A guest post on Tea Ceremony from my wife

Recently, my husband Xin asked me to write about my thoughts and feelings (and experiences) of Japanese tea ceremony. He and I have taken lessons from a remarkable and kind teacher – he has attended lessons much more often than myself, due to my health issues – and I think I can comfortably say that the experiences we have had have been – overall – wonderful and interesting.

But for me, in general, it is just a little more complex. My health doesn’t really permit me to do a lot of things – I have had to step back from both University/class-based learning in general, as well as most forms of paid work. I can occasionally do some editing work from home, but I have to watch my stress levels and workload, otherwise I can inadvertently make myself even sicker. And so it can often be with tea ceremony.

I really enjoy tea ceremony and, more to the point, I think I am actually pretty good at it. I tend to pick it up quite quickly, as I am generally very observant, and the quiet, considered movements are very much in line with how I prefer to move. I love the ritual of it, I love the gentle friendship and understanding that have been extended to me by my fellow tea-makers and particularly by my teacher, and I actually really love (and miss) Japan, so being able to connect with traditional Japanese culture in this way is so wonderful to me.

However (you knew it was coming, I’m sure)… I have multiple conditions that make it hard to do tea ceremony regularly. And the tea itself – pure matcha (ie. pure green tea) – can be a real kick in the stomach (IBS) and heart (tachycardia) at times. The sweets, which are usually perfectly aligned with the season, and wonderfully sweet to offset the bitterness of the tea, often contain egg or gluten (foods I have huge issues digesting) or are actually just pure sugar (which, again, IBS, tachycardia…). My scoliosis sometimes pipes up, along with my fibromyalgia, when I try to perform the ceremony, or even when I am just sitting/kneeling as a guest while someone else performs. And I certainly have trouble assisting when my teacher and the other students do demonstrations/performances of tea ceremony at festivals – the sheer number of people and the (usually) hot weather conspire to make almost all of my conditions flare out of control.

So. Whilst I love tea ceremony, and enjoy doing it, and really enjoy being good at something I love, I have a bit of a complex relationship with it. It has come to be a point of contention for me – something that just inspires so many complex emotions inside of me that sometimes I go into meltdown mode just thinking about it. I want to be able to do it regularly, I want to be able to drink the tea and enjoy the sweet, and continue learning how to do this act that inspires such wonder and calm and connection within me. And yet, often if I even try to attend class, I end up exhausted, in pain, and frustrated that one bowl of tea has made me feel like I am actually vibrating.

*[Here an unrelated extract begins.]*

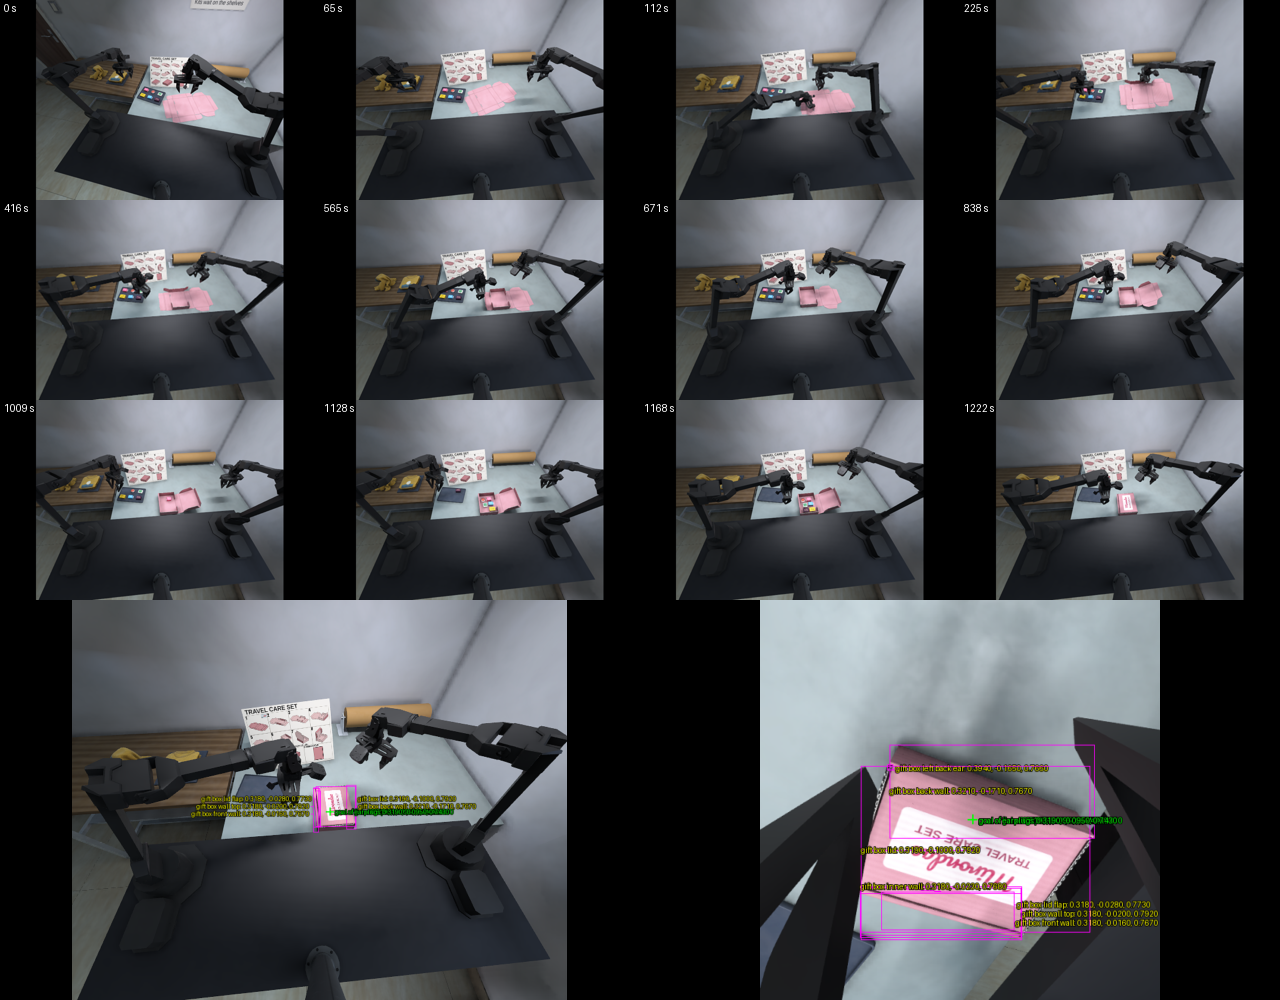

It also makes me feel like I am a small child throwing a tantrum – ‘but I don’t care if it makes me sick!! I WANNA DO IT!!!’ Not exactly the dignified and harmonious feelings that tea ceremony usually inspire within me.

I think most people would advise that I quit cold turkey, having heard the difficulties that it causes me. I understand that point of view. And, actually, I have tried to do it myself before. I handed in my fan and my ofukusa (silk cloth, used in the ceremony, borrowed from my teacher) and tried to put it behind me as a fond memory. But with my husband still attending, and continuing to improve and learn different kinds of ceremony, I couldn’t help myself and returned to classes late last year. Because my teacher divides her time between Australia and Japan, there are times when she’s not in the country and so there are no lessons. When she is here, I want to go, but I just am never sure how my body is going to respond. I talk sometimes on my own blog (shameless self plug – I’ll put the URL below) about chronic illness and how conditions like IBS and ovarian cysts can make you scared of your own body or any food you may choose to put into said body – this is kind of an extension of that. It’s a pervading fear that is hard to shutdown, or sit with. ‘What if today I have extreme pain while I’m in class?’ ‘What if I have lie down when I’m there?’ Chronic illness is really complex, and often I don’t really know what is the right response to a symptom. Sometimes I still choose wrong. It feels like my body is constantly re-writing the rules – some days I can absolutely handle drinking a bowl of tea, maybe even two! And other days the mere smell of it sends my heart galloping around my chest.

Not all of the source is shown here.